I know, you're reading that title and are thinking one of the following things:


1. I hate children/babies (not true...love them.  Have one of my own. Two if you are counting my stepdaughter, which I do)
2. Our four year-old has regressed and is un-potty trained, therefore creating a stink. (nope...but would love some helpful hints on how to nix the nighttime pull-ups)
3. Just wanted something catchy to grab your attention to read something unrelated to babies entirely. (I'm not that brilliant of a blogger...but thanks for the credit)


No, I'm lamenting my stupid and crazy state of being.  Here is what I am looking at this morning:



That is my boy Jack...almost 3.5 years ago.  Pardon me.  I must go to another room and weep a bit.

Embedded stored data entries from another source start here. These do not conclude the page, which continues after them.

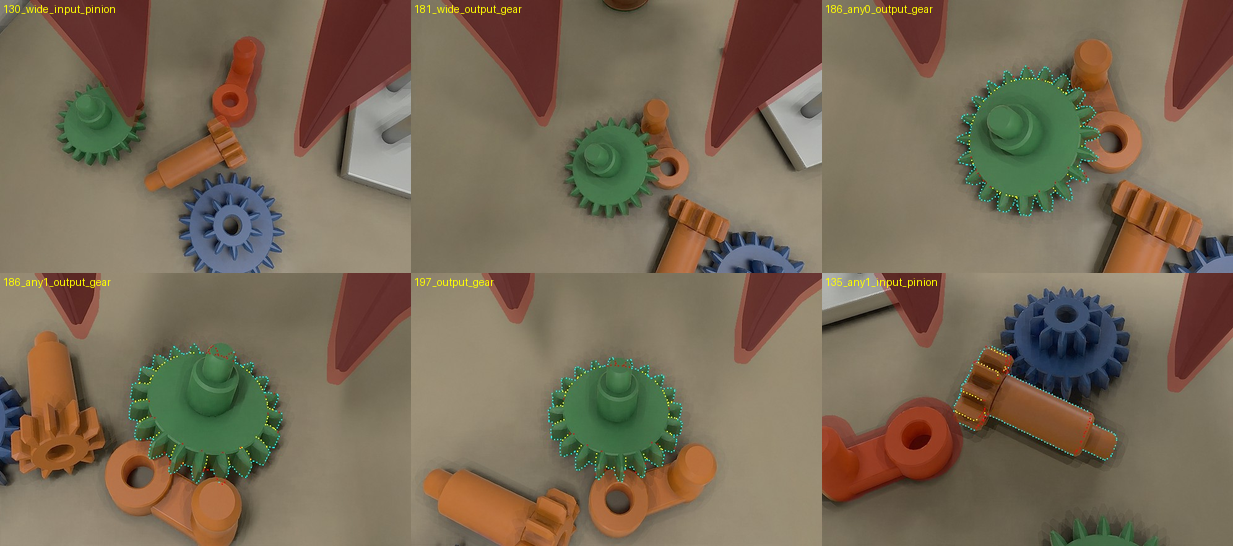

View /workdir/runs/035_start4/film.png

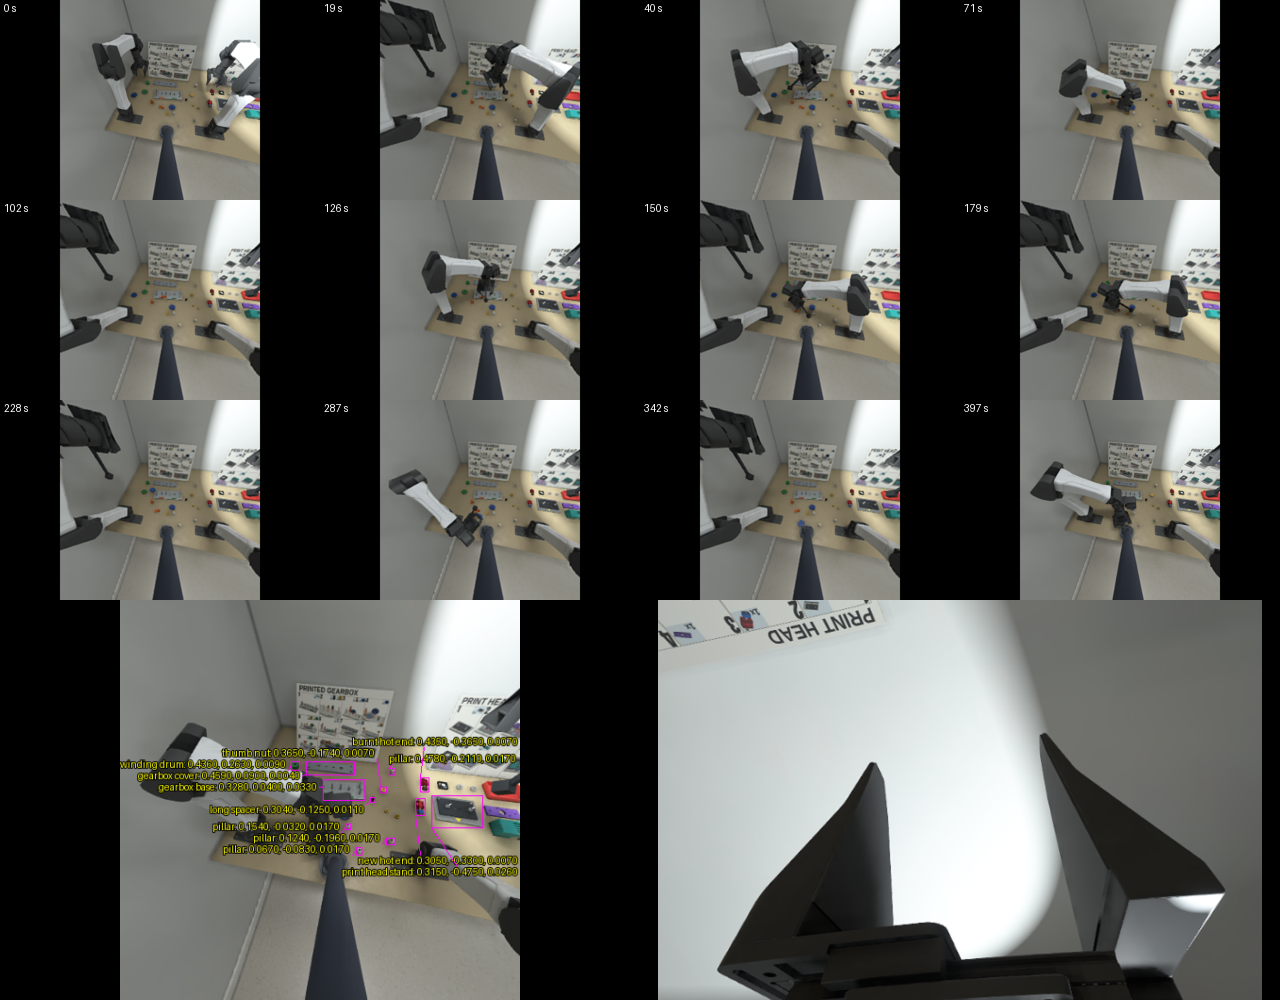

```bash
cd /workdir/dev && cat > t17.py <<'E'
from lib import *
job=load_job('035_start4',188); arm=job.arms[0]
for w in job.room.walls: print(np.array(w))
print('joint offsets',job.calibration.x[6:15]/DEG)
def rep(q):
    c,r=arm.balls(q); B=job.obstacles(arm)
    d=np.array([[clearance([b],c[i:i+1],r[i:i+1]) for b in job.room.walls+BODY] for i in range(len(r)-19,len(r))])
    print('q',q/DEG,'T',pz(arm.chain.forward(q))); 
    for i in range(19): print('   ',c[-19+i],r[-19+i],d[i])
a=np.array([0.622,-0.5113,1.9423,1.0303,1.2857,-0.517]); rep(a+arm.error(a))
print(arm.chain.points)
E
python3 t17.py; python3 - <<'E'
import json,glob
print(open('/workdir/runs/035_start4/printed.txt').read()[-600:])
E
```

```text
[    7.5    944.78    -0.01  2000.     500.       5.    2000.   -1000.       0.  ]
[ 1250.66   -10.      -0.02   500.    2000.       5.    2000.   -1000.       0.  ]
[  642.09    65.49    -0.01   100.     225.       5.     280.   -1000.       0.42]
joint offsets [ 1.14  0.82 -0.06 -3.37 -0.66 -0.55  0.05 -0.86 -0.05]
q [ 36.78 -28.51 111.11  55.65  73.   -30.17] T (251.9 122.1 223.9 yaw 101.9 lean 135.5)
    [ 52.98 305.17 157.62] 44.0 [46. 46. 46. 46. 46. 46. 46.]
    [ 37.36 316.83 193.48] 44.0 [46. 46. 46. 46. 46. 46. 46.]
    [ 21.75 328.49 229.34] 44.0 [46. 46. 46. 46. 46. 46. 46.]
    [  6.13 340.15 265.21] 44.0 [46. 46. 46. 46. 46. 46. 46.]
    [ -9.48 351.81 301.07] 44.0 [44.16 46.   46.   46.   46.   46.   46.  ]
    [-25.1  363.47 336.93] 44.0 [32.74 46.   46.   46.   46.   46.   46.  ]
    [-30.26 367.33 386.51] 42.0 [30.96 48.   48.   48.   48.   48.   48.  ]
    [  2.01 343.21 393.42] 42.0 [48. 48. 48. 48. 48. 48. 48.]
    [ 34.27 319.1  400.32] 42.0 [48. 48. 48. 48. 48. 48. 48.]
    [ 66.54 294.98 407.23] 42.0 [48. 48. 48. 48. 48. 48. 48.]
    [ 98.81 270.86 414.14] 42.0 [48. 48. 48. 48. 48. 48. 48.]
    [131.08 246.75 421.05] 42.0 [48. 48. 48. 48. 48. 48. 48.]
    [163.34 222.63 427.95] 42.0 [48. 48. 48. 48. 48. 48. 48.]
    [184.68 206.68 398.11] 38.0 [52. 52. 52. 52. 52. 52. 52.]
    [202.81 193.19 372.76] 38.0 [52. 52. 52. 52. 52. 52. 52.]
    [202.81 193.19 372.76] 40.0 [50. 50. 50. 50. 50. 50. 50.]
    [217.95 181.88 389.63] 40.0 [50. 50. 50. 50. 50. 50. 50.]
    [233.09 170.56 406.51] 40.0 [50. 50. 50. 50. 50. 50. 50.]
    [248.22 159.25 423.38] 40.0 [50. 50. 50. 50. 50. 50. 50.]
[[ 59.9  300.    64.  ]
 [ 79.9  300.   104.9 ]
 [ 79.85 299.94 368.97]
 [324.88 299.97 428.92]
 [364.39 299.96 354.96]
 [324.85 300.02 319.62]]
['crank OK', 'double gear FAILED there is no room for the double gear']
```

Okay, I'm back.  Look at that face.  Those sausage legs.  Those rolls on his wrists and knuckles.  Excuse me.

Whew.  That was rough.  Seriously, it is killing me.  That little face.  As I type this I can hear him in the basement "rawring" as he plays Iron Man in the playroom.  By himself.  Without his momma.  Oh the horrors.  

Well, working on his baby Mixbook, coupled with all of these women who are having babies (well it seems like EVERYONE is having babies) is making my stupid, idiotic ovaries scream in protest at me.  I keep telling them to shut up, but seriously, they aren't getting the message.  Stupid things.  They aren't the ones who have to get up and feed a baby in the middle of the night.  They don't change stinky diapers for years on end.  They don't lug diaper bags everywhere.  No, once they do their job, they go back to resting peacefully in a dark, warm place.  You know, like I get to now that Jack sleeps for 12 solid hours, can go without a diaper, feed himself, and play Iron Man in the basement without me (sob).  

No more babies for this momma.  I'm serious.  We are done.  I'm just having one of those moments where I'm staring at photographs of my baby and remembering only the best parts of it.  Someone out there remind me of the truly horrific parts.  Please.  Like how I won't be able to sit upright for at least two weeks after the bundle of joy arrives.  

Okay, that was enough.  I think that thought alone did it.